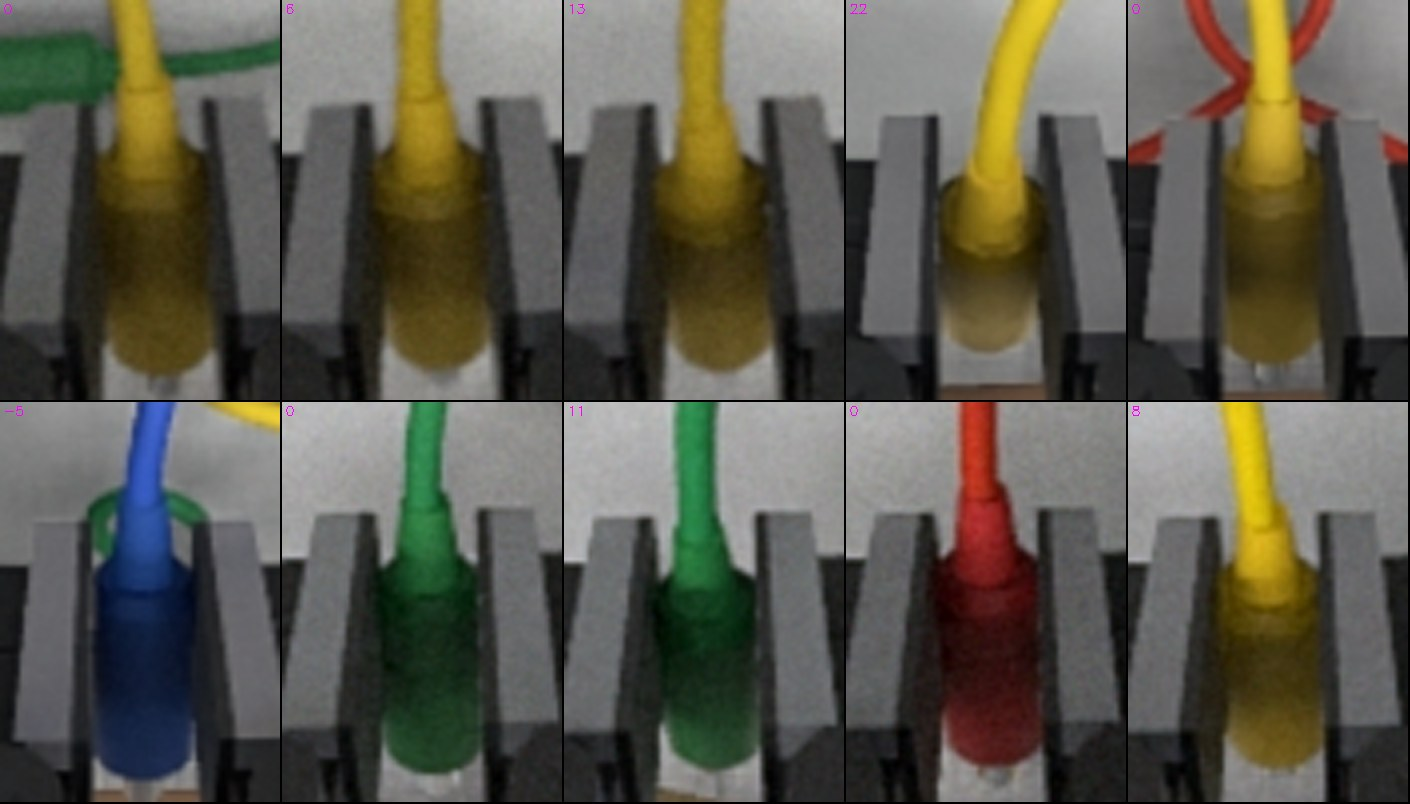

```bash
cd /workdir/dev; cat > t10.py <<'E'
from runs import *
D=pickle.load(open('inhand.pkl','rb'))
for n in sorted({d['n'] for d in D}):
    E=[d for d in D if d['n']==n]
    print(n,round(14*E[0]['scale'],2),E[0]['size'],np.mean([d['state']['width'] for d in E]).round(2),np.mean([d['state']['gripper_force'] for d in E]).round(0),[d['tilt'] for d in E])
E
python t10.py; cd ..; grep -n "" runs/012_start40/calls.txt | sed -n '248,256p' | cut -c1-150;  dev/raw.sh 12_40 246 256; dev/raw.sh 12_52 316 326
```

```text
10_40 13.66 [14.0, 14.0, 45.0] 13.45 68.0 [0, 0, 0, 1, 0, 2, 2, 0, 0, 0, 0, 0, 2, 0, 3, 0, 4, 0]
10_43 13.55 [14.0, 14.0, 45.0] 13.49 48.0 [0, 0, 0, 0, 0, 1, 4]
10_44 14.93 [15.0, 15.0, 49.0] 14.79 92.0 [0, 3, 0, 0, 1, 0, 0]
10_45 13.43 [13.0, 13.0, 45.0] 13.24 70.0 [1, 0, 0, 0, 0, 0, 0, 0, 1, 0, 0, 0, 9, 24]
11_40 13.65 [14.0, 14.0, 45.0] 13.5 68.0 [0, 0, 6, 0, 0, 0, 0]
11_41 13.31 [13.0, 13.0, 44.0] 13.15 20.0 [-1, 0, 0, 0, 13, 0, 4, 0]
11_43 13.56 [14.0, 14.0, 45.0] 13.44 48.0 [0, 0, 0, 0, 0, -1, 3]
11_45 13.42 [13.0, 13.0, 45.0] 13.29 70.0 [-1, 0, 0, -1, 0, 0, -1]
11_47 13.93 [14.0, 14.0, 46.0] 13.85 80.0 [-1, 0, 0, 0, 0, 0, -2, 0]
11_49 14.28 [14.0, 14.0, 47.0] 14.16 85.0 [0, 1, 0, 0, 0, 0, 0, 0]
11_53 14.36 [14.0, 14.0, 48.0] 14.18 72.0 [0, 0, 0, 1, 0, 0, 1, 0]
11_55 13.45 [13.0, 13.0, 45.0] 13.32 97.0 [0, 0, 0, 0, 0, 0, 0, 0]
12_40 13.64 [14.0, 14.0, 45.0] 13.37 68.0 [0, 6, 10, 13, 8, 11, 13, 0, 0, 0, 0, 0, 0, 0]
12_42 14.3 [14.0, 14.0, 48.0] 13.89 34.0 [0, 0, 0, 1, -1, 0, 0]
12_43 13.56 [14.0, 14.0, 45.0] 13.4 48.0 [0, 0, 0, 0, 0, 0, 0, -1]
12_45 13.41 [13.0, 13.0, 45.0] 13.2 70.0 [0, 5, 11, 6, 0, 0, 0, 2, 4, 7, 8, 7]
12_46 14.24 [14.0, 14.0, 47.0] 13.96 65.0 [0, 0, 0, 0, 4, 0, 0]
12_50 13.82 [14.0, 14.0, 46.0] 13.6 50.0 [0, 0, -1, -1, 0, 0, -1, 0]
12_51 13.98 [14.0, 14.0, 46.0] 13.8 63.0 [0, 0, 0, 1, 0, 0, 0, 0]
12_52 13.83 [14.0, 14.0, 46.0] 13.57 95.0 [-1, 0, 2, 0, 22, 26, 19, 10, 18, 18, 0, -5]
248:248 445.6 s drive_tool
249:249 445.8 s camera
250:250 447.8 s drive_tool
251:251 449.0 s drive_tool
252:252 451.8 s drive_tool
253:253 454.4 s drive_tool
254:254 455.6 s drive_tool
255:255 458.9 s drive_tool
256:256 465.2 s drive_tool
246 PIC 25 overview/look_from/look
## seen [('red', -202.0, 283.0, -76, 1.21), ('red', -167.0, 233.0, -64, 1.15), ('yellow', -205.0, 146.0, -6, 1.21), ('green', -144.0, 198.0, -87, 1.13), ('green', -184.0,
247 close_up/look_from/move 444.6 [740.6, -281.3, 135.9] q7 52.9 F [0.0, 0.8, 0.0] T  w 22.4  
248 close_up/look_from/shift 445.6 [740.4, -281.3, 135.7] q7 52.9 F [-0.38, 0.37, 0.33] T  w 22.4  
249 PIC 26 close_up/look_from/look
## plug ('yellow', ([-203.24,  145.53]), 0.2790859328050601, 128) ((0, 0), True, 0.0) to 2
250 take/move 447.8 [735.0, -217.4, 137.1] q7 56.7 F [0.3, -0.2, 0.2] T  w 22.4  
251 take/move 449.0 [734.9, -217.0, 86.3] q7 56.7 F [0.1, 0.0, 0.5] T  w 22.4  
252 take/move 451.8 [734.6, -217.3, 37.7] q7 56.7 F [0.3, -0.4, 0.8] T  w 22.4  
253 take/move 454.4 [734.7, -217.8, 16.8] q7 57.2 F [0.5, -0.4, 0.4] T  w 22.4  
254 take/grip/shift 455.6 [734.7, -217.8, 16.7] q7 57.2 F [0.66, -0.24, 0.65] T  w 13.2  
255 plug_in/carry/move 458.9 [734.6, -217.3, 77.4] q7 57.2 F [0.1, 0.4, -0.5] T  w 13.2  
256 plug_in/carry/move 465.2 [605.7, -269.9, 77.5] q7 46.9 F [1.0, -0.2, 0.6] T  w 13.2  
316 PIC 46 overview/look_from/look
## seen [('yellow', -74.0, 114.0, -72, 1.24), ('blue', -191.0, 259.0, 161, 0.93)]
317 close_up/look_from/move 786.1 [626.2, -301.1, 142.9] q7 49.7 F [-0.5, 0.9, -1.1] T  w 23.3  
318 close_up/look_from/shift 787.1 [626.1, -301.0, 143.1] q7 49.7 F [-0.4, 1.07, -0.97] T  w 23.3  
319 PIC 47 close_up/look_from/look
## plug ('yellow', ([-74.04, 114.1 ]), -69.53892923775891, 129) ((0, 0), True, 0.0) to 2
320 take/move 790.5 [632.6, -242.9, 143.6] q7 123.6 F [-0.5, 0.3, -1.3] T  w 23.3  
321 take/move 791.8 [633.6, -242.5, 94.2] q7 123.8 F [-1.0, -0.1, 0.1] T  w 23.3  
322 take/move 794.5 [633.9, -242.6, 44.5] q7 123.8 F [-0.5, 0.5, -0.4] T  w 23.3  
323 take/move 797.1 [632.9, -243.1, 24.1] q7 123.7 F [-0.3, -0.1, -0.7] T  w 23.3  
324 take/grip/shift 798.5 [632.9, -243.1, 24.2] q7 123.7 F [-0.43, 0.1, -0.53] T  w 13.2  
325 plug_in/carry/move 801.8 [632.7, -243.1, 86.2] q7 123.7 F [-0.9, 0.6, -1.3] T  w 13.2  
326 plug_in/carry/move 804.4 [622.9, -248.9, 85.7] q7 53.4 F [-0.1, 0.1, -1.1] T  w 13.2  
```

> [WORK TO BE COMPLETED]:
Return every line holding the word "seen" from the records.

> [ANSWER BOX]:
## seen [('red', -202.0, 283.0, -76, 1.21), ('red', -167.0, 233.0, -64, 1.15), ('yellow', -205.0, 146.0, -6, 1.21), ('green', -144.0, 198.0, -87, 1.13), ('green', -184.0,
## seen [('yellow', -74.0, 114.0, -72, 1.24), ('blue', -191.0, 259.0, 161, 0.93)]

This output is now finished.